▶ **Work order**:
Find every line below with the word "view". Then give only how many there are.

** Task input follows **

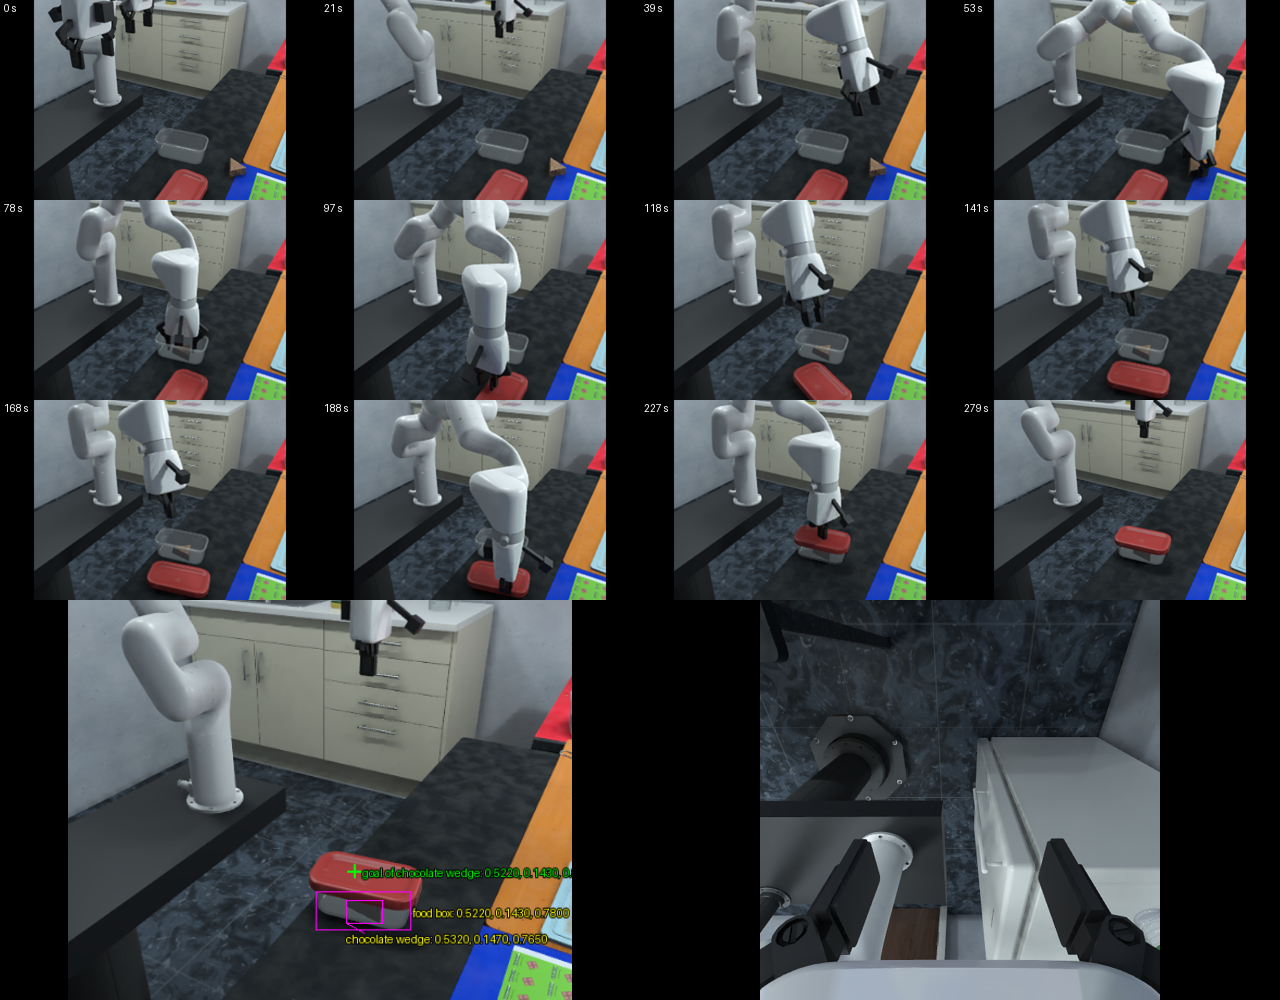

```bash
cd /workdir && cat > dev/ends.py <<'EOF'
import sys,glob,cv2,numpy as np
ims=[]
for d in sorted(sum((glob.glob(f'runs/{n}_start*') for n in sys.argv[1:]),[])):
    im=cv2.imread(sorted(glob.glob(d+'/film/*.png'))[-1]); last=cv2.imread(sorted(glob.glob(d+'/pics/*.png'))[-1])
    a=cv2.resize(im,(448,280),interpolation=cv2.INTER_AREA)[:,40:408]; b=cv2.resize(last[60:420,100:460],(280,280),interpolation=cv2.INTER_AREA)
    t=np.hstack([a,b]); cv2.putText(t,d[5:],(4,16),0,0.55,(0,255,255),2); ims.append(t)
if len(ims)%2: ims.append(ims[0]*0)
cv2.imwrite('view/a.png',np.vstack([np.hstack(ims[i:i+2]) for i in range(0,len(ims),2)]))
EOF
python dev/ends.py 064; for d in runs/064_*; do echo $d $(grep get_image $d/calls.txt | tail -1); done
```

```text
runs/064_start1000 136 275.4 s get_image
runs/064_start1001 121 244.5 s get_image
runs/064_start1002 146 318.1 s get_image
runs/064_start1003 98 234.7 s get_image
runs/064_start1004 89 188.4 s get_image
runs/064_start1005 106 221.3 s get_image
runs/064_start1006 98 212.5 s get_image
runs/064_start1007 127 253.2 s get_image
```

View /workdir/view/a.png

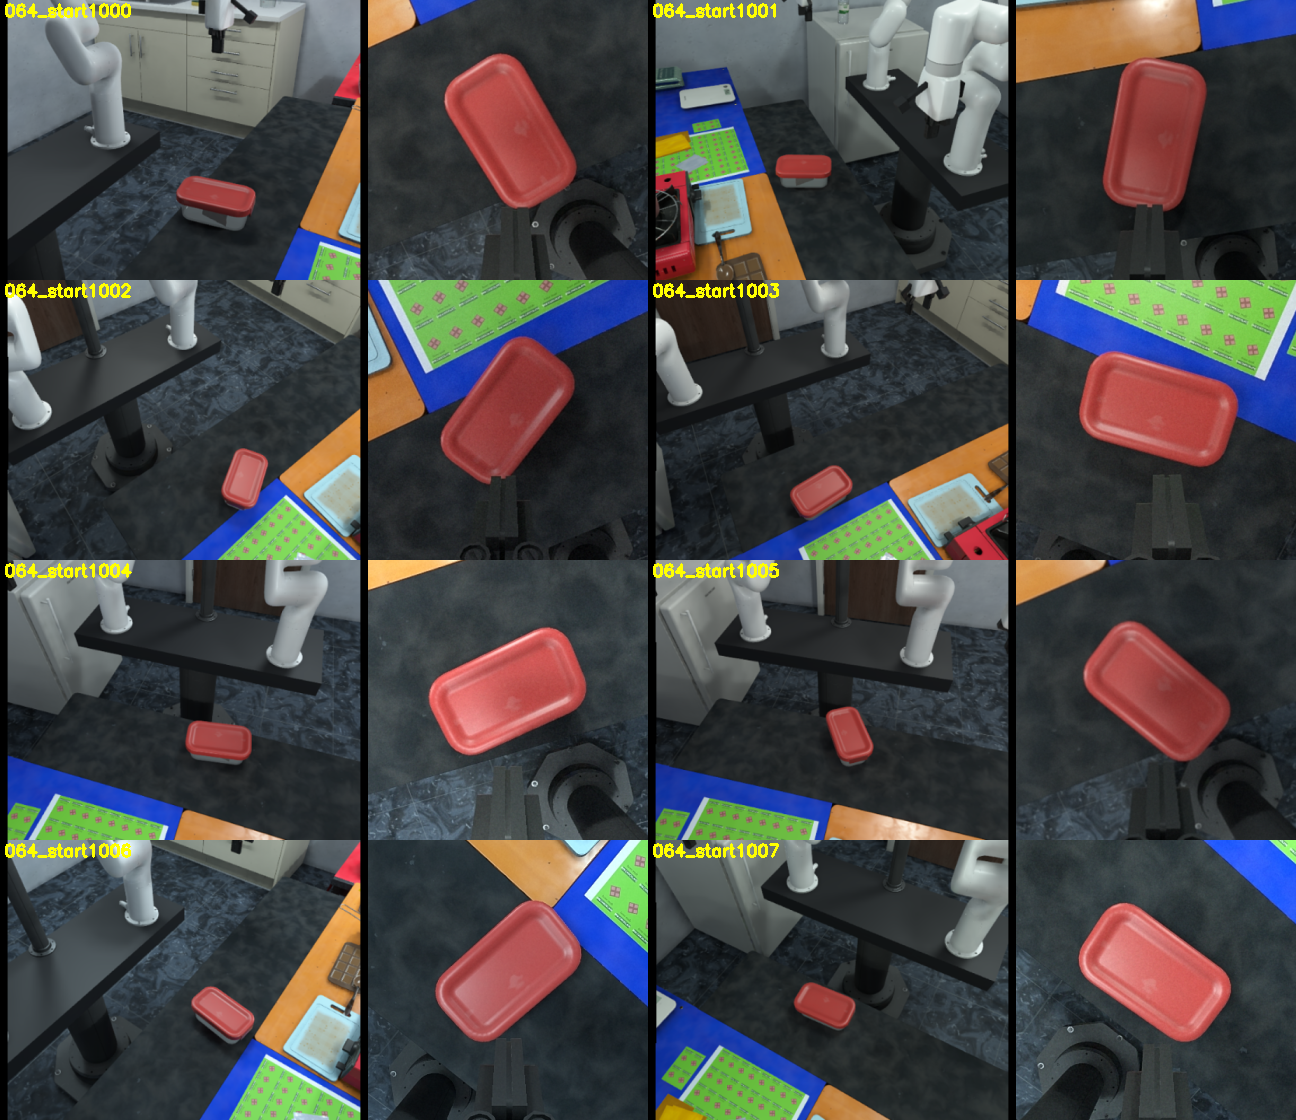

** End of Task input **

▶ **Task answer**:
2